Тайна Черного моря, стр. 109

Эпизод двадцать седьмой. У них походочка как в море лодочка

31 июля, воскресенье, 20.00 по московскому времени.

Сигаретный дым змеился под потолком кают-компании СКР «Тамбовский комсомолец». Сторожевик относился к ветеранам советского флота, закладывали его ещё в те незабвенные времена, когда денег на интерьеры не жалели.

Потускневший и кое-где облущенный лак на красном дереве свидетельствовал о расточительстве прежних интендантов. Диваны вдоль переборки лоснились вышарканными кожаными припухлостями.

На полотнах в витиеватых рамах безвестный подражатель Айвазовскому сталкивал фрегаты в абордажных, борт к борту, атаках или топил их в ураганных штормах. Цвета потускнели от времени: художник использовал дешевые краски.

Но сегодняшнее прозябание принадлежащего невесть кому – России или Украине – корабля откладывало восстановление былого великолепия на неопределенный срок.

Старпом ткнул окурок в пепельницу, смаклаченную умельцем-матросом из крышки списанного компаса. Несмотря на стесненное финансовое положение, он продолжал курить стильный «Кент». Считал ниже своего достоинства переходить на дешевые табачные суррогаты.

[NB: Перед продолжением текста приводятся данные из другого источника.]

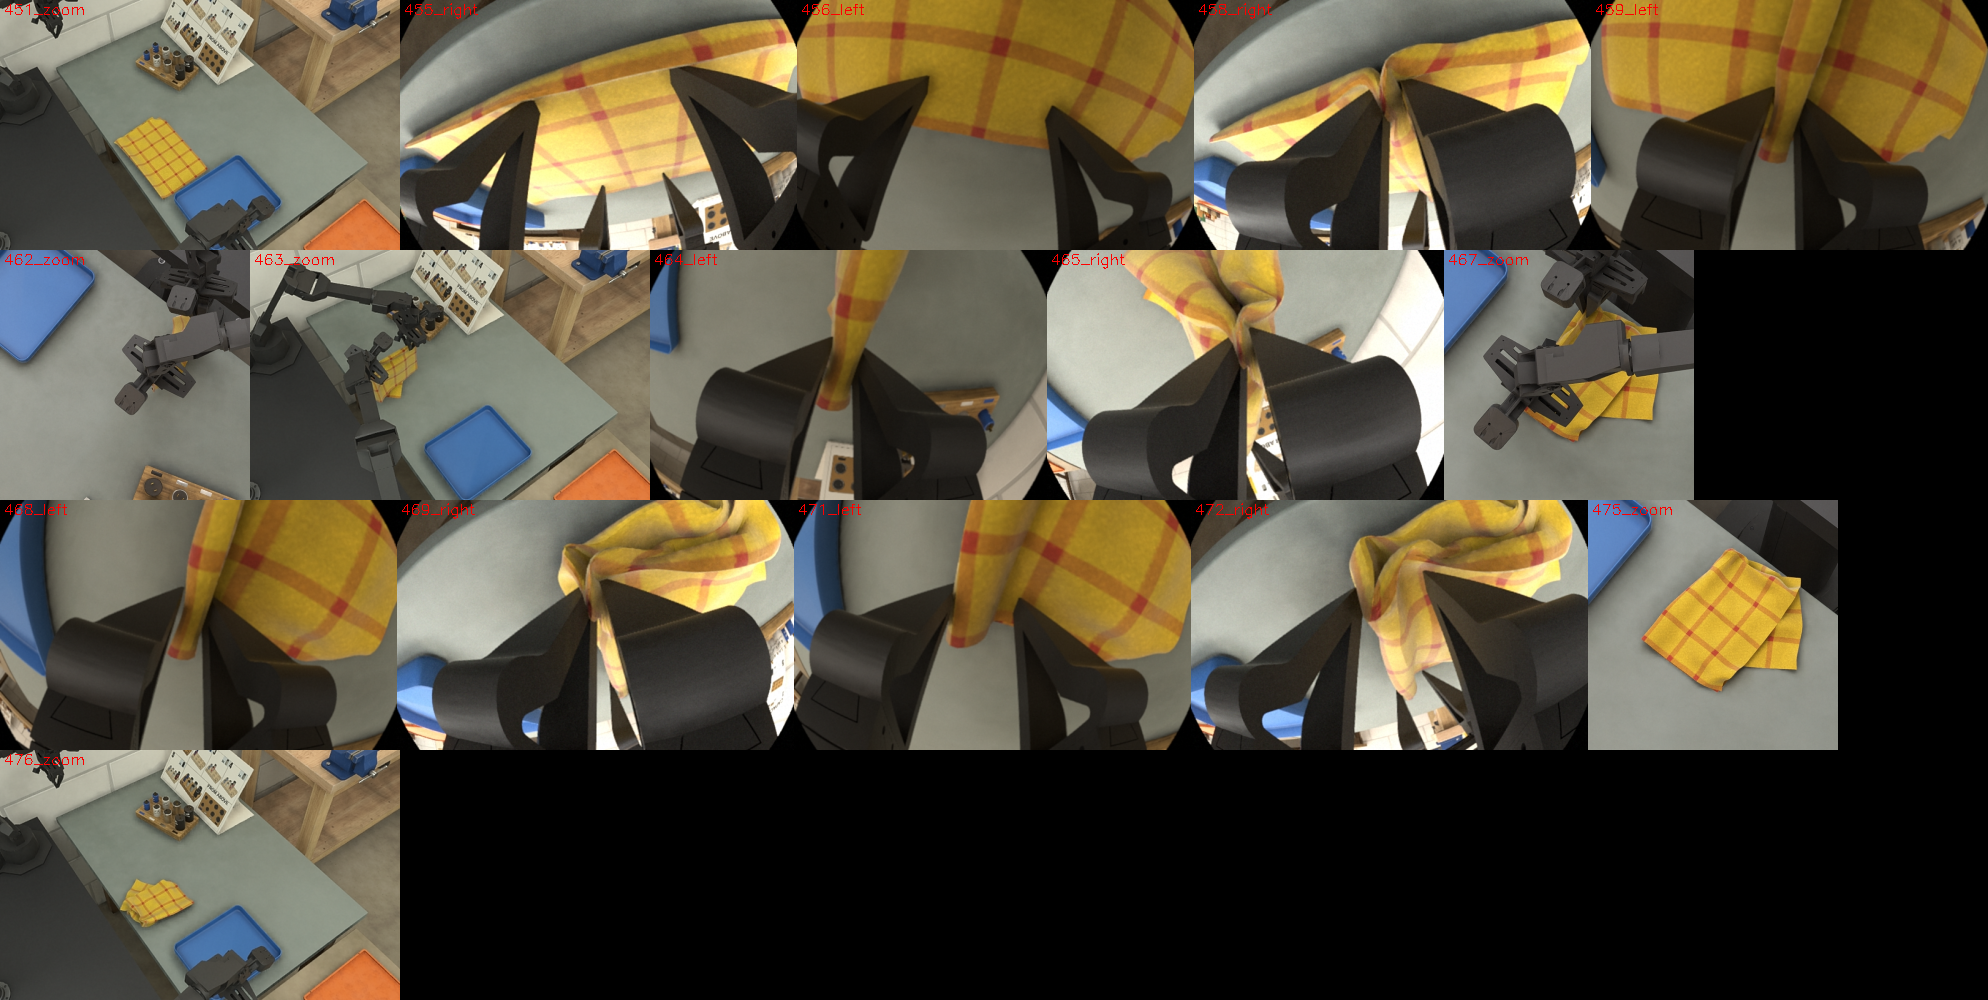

– Ярослав Данилович, а может, пошлем Главкома с его Верховной Радой подальше и останемся в России? – спросил старпом капитана.

И тут же спохватился: не стоило затрагивать это болезненную тему. Пусть даже его ближайший друг и командир мечтает остаться в Петербурге, он, старпом, ни на минуту не должен забывать, что в Севастополе на Максимовых дачах командира «Тамбовского комсомольца», капитана первого ранга Ярослава Даниловича Брянцева ждет супруга Надежда Павловна. И дети. Ой, как бестактно вышло…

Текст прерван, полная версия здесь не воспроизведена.